In 1991, that lawsuit would prevail. U.S. District Judge Jerry Buchmeyer agreed that at-large districts discriminated against blacks and Hispanics and ordered municipal elections under the single-member system, known as 14-1. now in effect. Dallas politics, like post-King LA, were changed forever. But on that summer Sunday morning in 1989 at La Madeleine, nobody knew what would happen. In fact, given the resistance of some council incumbents and the emergence of a conservative white backlash campaign, it seemed likely the struggle to break oligarchic political rule in Dallas was far from over. The struggle had been going on-at least in court- since 1971. when Al Lipscomb. now a council member but then a “black activist,” had co-filed the first in a series of redistricting suits. And although times and demographics had changed dramatically-whites in 1990 slipped to only 49 percent of the population-it seemed that the fray might stretch on another 20 years.

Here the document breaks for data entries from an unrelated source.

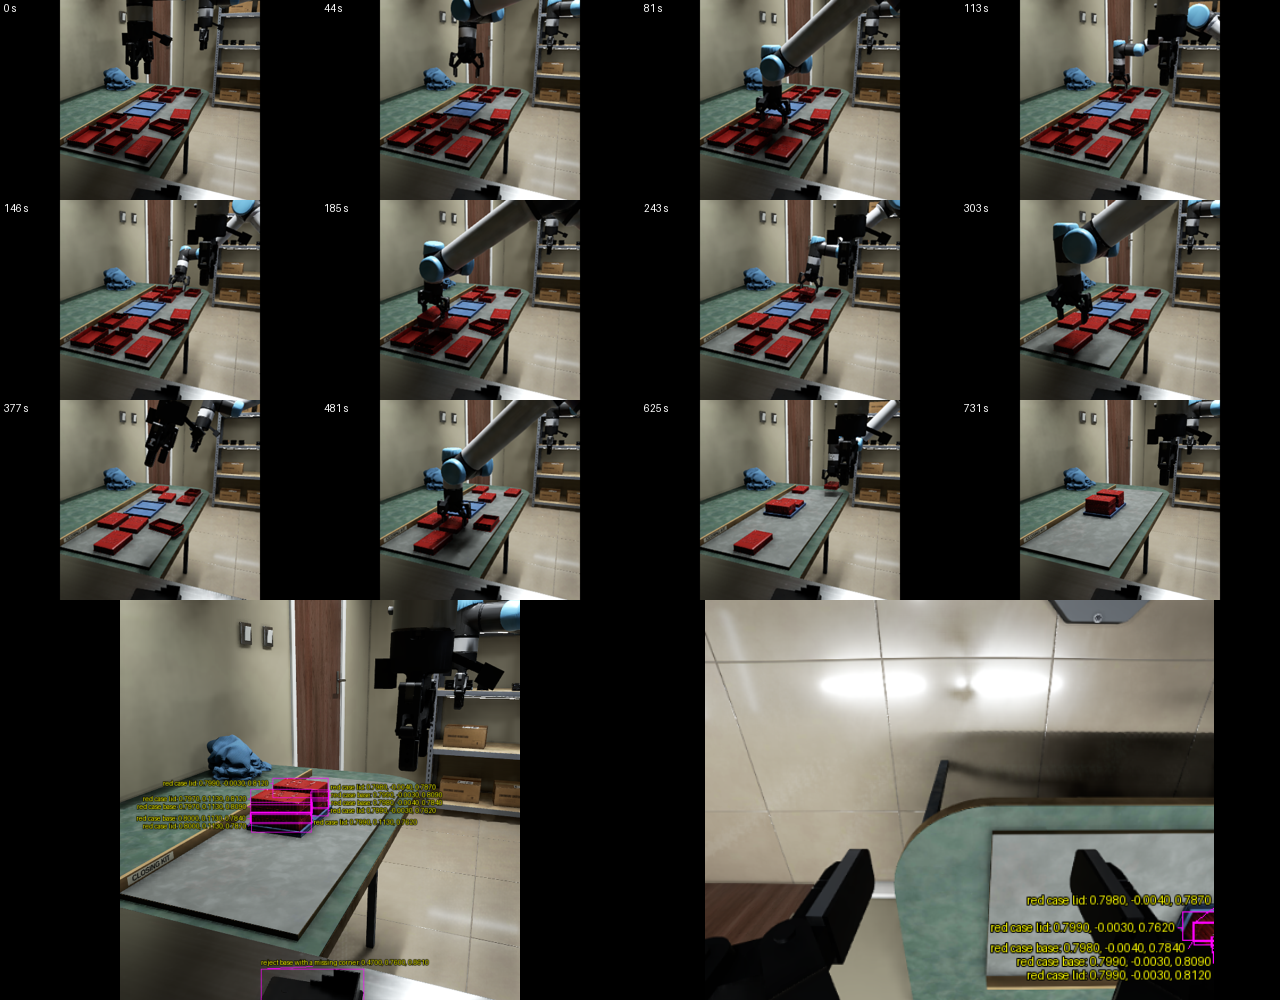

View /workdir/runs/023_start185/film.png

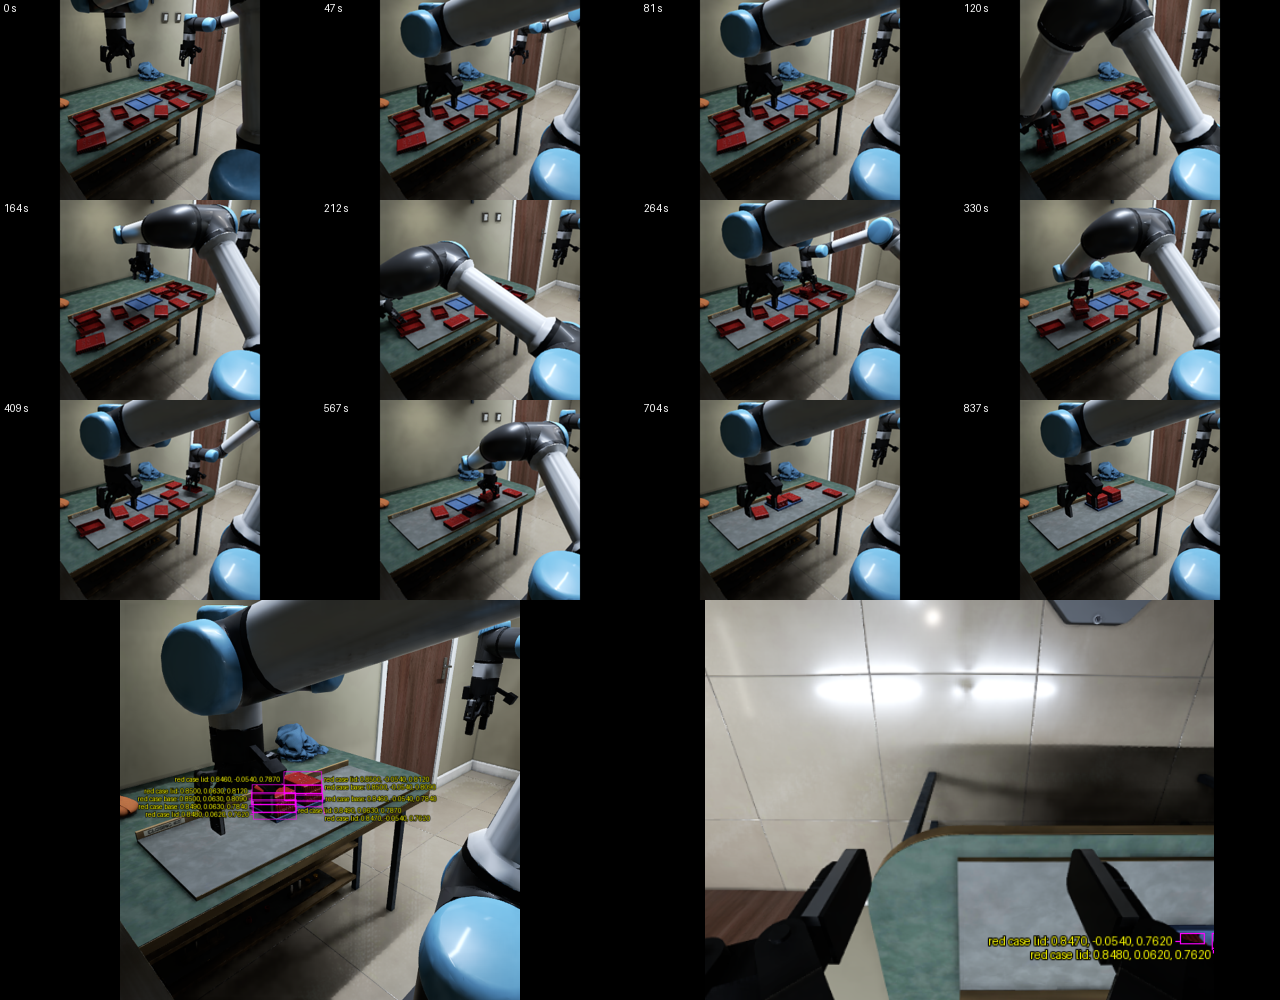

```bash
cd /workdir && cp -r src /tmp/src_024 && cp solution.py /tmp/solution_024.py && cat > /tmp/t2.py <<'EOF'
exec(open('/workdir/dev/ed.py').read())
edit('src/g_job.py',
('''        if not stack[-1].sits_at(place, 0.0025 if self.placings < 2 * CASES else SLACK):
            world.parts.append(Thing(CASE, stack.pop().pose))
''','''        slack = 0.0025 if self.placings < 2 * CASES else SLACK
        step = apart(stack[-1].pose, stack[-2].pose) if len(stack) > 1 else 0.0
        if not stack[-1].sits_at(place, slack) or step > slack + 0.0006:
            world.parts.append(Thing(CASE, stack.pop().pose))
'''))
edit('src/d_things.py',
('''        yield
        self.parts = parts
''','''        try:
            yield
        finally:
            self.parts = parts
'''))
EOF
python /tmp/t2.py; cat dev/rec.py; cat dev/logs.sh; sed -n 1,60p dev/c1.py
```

Williams and Shay got to wondering about that. What would people 20 years from now remember of the long, often maddeningly complicated chain of events? Already, many of the previous two decades’ struggles seemed to have been forgotten, ignored or-more troubling- remembered wrong. Political battles, whether over redistricting or anything else, are by definition filled with contending points of view. What we remember is, as they say from Watts to Beijing, what those who won want us to.

“We should document what’s going on,” suggested Shay, editor of a small community newspaper. Williams agreed.

Their self-published paperback. Time Change: An Alternative View of the History of Dallas (To Be Publishing Co., 1991), delivers the promised record. Broader in scope than the collaborators originally intended, the book is a road map of the major players, issues and ideas in the political history of Dallas as seen not by the traditional white power structure, but by those in opposition. 11 is a black history. Events of the past spring make it, and two related works on the connection of race and politics, powerful local supplements to several new nationally oriented evaluations, including Andrew Hacker’s Two Nations and Studs Terkel’s Race.

“We wanted to make an indentation into the mind-set of the dominant ideology,” Williams says. “We wanted to have an alternative view to keep the other guys honest.” It wasn’t easy. Altogether, about 30 publishers rejected proposals for the book, and several agents declined to offer representation. It only appears now because production costs for the initial 1,000 copies were underwritten by entrepreneur and author G.T. (Jerry) Waters, now of Santa Fe, whom Williams knew through Father Taliaferro’s church.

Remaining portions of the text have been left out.